創世記1:1〜2:4a 「神が創造された」

 創世記というのは、書名は日本語では創世記ですが、もともとのヘブル語聖書は「はじめに」という名の書です。1章1節を見ますと。「初めに」という言葉ではじまります。最初の言葉もそう。書名も初めにですから。世界の初めの初めについてこの書は描こうとしているということがわかってきます。

 一体この世界が何故存在するのかということに対する神の言葉。創世記というのは、基本の基本。信仰のベースのベースです。ですから、信仰の歩みを始めるためには、この創世記は必ず読まなければならない書物です。

 創世記は、この世界が存在する理由の極めて重要なことを指し示しております。1章1節。

 初めに、神は天地を創造された。

 宇宙のすべての始まりの初めに、神は創造をなされた。主語が大事です。神が造ったということがすべての始まりであると聖書は告げます。これが起点であって、その他ではない。

 自然が生成された、物体が最初にあってそれが秩序を生み出したというわけではない。と宣言するのが聖書です。神が創造した。

 創造という言葉はヘブル語で「バラ」という言葉です。無から神が創造されたことを指し示します。このバラという言葉は神が主語になる場合しか使いません。神の創造というのは人間にはできない特別なことなのです。

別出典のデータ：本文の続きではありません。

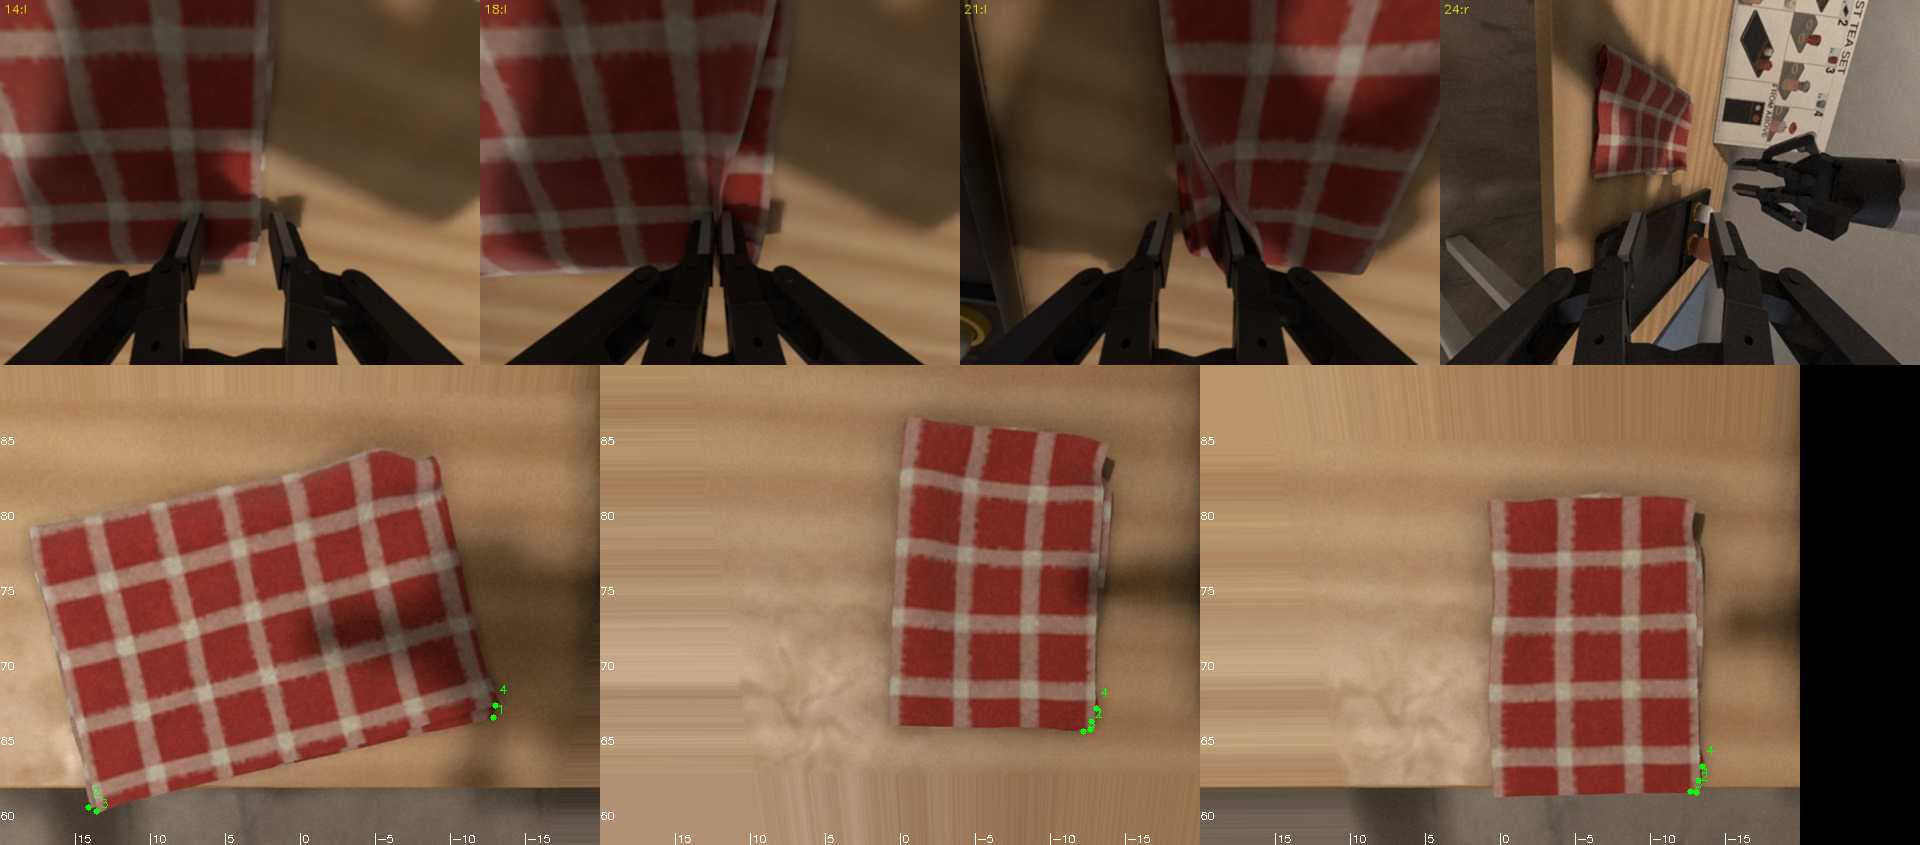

 創造という言葉は、人にあてはめて使うことは無いと思います。聖書を知らない人は、創造という言葉を人間の行動に対して使いますが、キリスト者は使いません。それは特別なことだからです。人間は、すでにある「モノ」を使って何かを形作るということはできますが、「無からの創造」はできない。それは神にしかできないこと。だから、創造という言葉は特別な言葉として扱われるのです。ヘブライ人への手紙11章3節にこのような記述があります。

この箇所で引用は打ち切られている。